Welcome to TRUSTGiving 2014, our first annual weeklong trust awareness campaign.  Join the Alliance of Trustworthy Business Experts as we help our readers navigate the complexities of trust. During the week we will be blogging (several times a day) and posting on Twitter #TrustGiving2014.

Bob Vanourek is a former CEO of 5 firms. What happened when he got fired?

When I was in my late-20’s, I was CEO of a small company owned by a venture-capital firm in California that had hired me. We had a great run over a few years, taking the firm from $1 million in revenue to almost $4 million, and I was hoping we might “go public.”

Then I was told by the venture capitalists that they had sold the firm to a larger company. I was shocked. After the sale, I had a chip on my shoulder, which showed in my behavior at the new firm. I was a pain-in-the butt.

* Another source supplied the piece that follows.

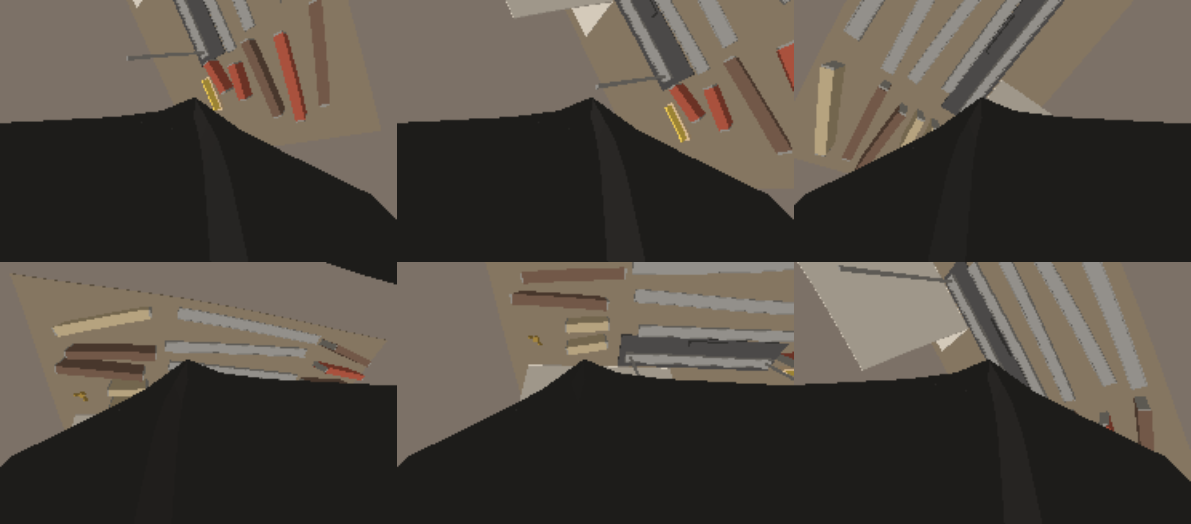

One day the Group VP to whom I reported arrived in town and fired me. What an embarrassment in the small town where we lived. No outplacement services in those days. I was just out. 

One of my direct reports was named CEO, and I learned my officers had all been interviewed for my job before I was canned. How untrustworthy they had been.

Then I heard a radio jingle:

“Love many; trust few; and always paddle your own canoe.”

“That’s me,” I said. People betrayed me, so, I’ll trust few.

I operated that way for a while but soon realized, when I showed I didn’t trust people, then they didn’t trust me. As my friends, Jim Kouzes and Barry Posner say, leaders go first.

To lead, I had to regain a positive attitude and extend trust first. 

Bob Vanourek is the former CEO of five firms from a start-up to a billion dollar NY stock exchange turnaround. He is an organizational consultant and is one of Trust Across America’s Top 100 Thought Leaders in Trustworthy Business Behavior. He is the co-author of the award-winning book Triple Crown Leadership: Building Excellent, Ethical, and Enduring Organizations. www.triplecrownleadership.com

Barbara Brooks Kimmel is the Executive Director of Trust Across America-Trust Around the World whose mission is to help organizations build trust. She is also the editor of the award winning TRUST INC. book series and the Executive Editor of TRUST! Magazine. In 2012 Barbara was named “One of 25 Women Changing the World” by Good Business International.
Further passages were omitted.